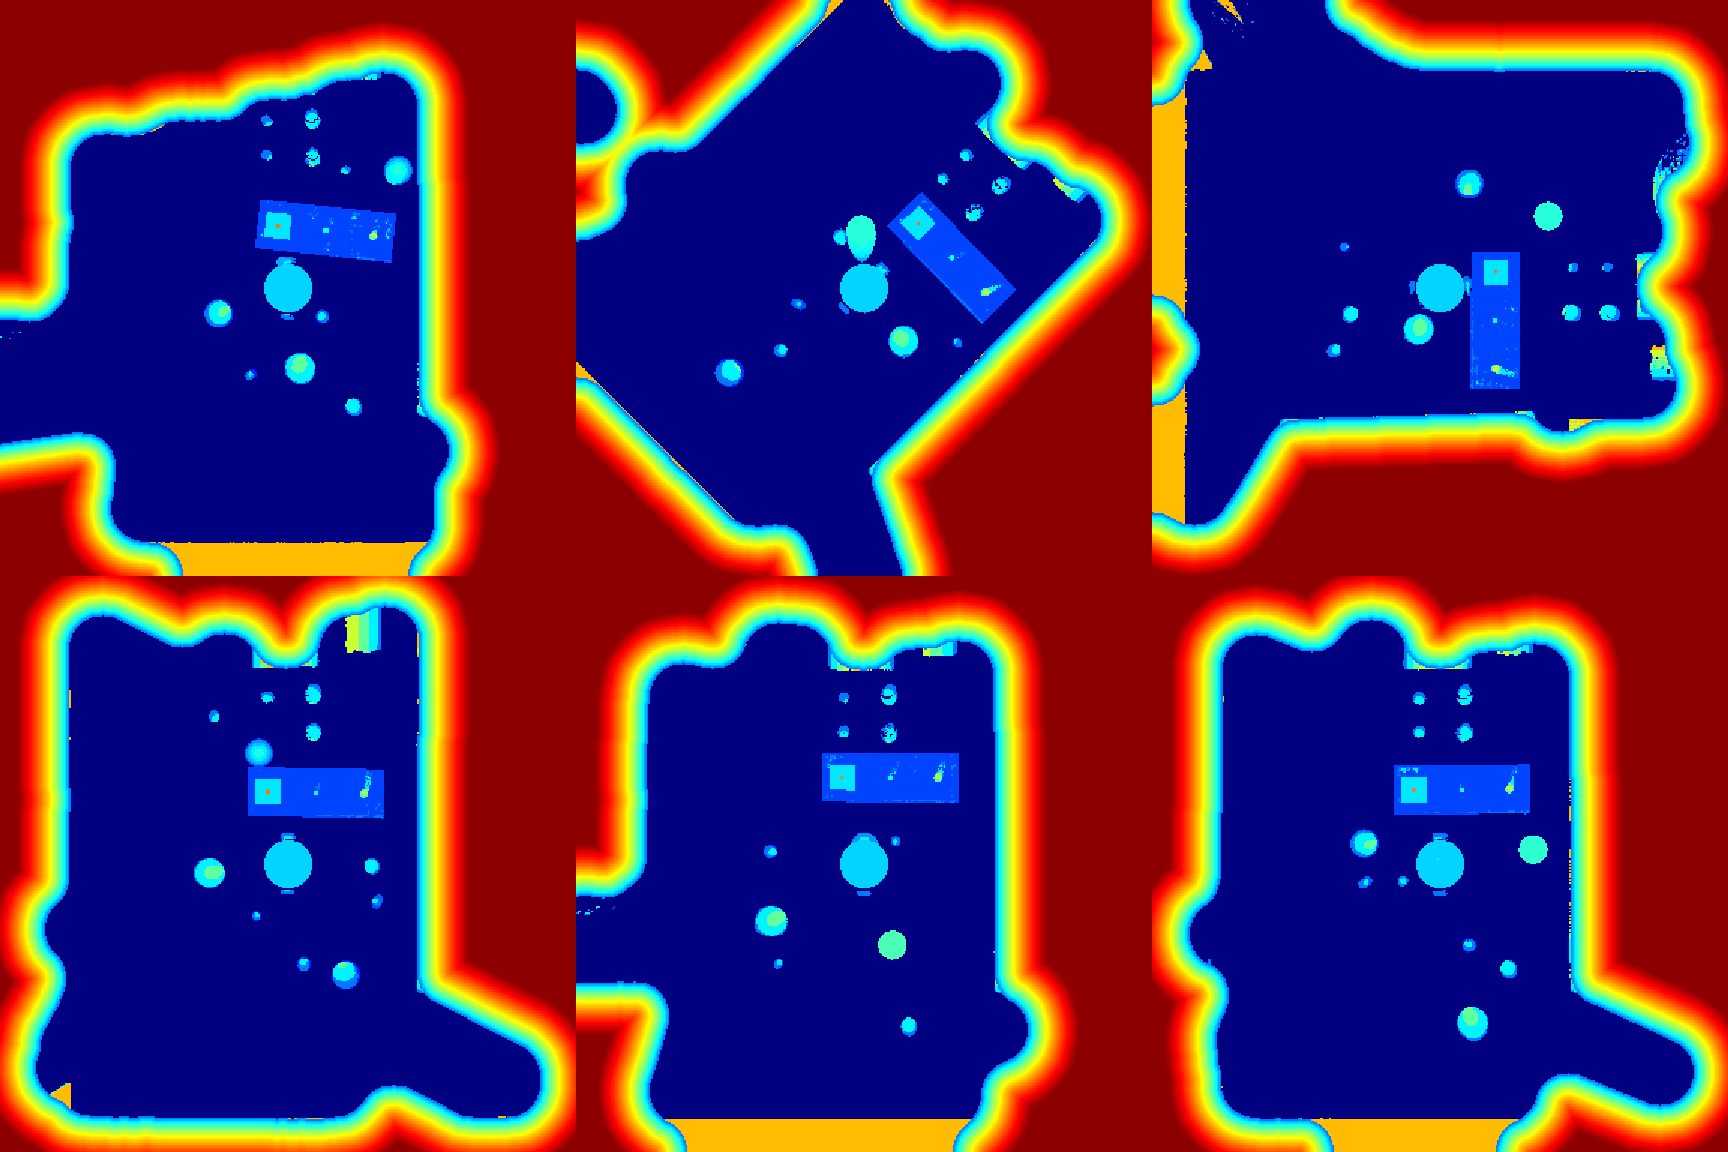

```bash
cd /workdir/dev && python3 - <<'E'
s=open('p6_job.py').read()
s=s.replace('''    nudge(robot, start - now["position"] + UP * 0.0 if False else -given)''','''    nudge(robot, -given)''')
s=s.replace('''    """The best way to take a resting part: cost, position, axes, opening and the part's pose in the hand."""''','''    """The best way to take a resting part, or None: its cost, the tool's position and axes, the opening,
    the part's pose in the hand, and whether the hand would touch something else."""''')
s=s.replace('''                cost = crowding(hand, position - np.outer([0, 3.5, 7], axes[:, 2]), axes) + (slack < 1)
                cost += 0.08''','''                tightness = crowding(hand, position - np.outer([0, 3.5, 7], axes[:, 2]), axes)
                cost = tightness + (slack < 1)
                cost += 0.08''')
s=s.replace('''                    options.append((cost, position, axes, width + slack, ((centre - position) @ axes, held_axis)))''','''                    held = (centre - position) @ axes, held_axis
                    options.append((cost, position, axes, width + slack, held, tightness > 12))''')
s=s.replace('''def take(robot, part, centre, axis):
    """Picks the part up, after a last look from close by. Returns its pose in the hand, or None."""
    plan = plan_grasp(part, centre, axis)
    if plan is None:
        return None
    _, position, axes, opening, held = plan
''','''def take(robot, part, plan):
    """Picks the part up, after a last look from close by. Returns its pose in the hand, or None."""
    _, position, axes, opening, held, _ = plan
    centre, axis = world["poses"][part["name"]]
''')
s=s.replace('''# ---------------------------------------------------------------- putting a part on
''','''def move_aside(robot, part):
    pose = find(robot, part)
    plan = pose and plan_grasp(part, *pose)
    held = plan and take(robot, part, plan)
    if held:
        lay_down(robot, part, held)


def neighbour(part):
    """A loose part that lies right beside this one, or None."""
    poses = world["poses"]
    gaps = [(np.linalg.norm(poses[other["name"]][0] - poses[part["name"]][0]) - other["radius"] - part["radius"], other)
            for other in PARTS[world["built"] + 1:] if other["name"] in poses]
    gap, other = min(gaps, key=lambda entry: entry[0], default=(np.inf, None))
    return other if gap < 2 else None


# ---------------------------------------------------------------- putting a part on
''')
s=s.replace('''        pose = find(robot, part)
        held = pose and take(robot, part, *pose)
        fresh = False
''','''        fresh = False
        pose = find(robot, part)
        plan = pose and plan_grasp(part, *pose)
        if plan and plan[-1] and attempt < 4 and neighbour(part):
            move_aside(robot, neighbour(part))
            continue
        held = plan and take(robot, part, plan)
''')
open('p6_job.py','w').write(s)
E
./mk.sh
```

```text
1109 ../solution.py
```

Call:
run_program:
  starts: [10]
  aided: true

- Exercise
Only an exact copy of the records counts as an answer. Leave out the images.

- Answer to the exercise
```bash
cd /workdir/dev && python3 - <<'E'
s=open('p6_job.py').read()
s=s.replace('''    nudge(robot, start - now["position"] + UP * 0.0 if False else -given)''','''    nudge(robot, -given)''')
s=s.replace('''    """The best way to take a resting part: cost, position, axes, opening and the part's pose in the hand."""''','''    """The best way to take a resting part, or None: its cost, the tool's position and axes, the opening,
    the part's pose in the hand, and whether the hand would touch something else."""''')
s=s.replace('''                cost = crowding(hand, position - np.outer([0, 3.5, 7], axes[:, 2]), axes) + (slack < 1)
                cost += 0.08''','''                tightness = crowding(hand, position - np.outer([0, 3.5, 7], axes[:, 2]), axes)
                cost = tightness + (slack < 1)
                cost += 0.08''')
s=s.replace('''                    options.append((cost, position, axes, width + slack, ((centre - position) @ axes, held_axis)))''','''                    held = (centre - position) @ axes, held_axis
                    options.append((cost, position, axes, width + slack, held, tightness > 12))''')
s=s.replace('''def take(robot, part, centre, axis):
    """Picks the part up, after a last look from close by. Returns its pose in the hand, or None."""
    plan = plan_grasp(part, centre, axis)
    if plan is None:
        return None
    _, position, axes, opening, held = plan
''','''def take(robot, part, plan):
    """Picks the part up, after a last look from close by. Returns its pose in the hand, or None."""
    _, position, axes, opening, held, _ = plan
    centre, axis = world["poses"][part["name"]]
''')
s=s.replace('''# ---------------------------------------------------------------- putting a part on
''','''def move_aside(robot, part):
    pose = find(robot, part)
    plan = pose and plan_grasp(part, *pose)
    held = plan and take(robot, part, plan)
    if held:
        lay_down(robot, part, held)


def neighbour(part):
    """A loose part that lies right beside this one, or None."""
    poses = world["poses"]
    gaps = [(np.linalg.norm(poses[other["name"]][0] - poses[part["name"]][0]) - other["radius"] - part["radius"], other)
            for other in PARTS[world["built"] + 1:] if other["name"] in poses]
    gap, other = min(gaps, key=lambda entry: entry[0], default=(np.inf, None))
    return other if gap < 2 else None


# ---------------------------------------------------------------- putting a part on
''')
s=s.replace('''        pose = find(robot, part)
        held = pose and take(robot, part, *pose)
        fresh = False
''','''        fresh = False
        pose = find(robot, part)
        plan = pose and plan_grasp(part, *pose)
        if plan and plan[-1] and attempt < 4 and neighbour(part):
            move_aside(robot, neighbour(part))
            continue
        held = plan and take(robot, part, plan)
''')
open('p6_job.py','w').write(s)
E
./mk.sh
```

```text
1109 ../solution.py
```

Call:
run_program:
  starts: [10]
  aided: true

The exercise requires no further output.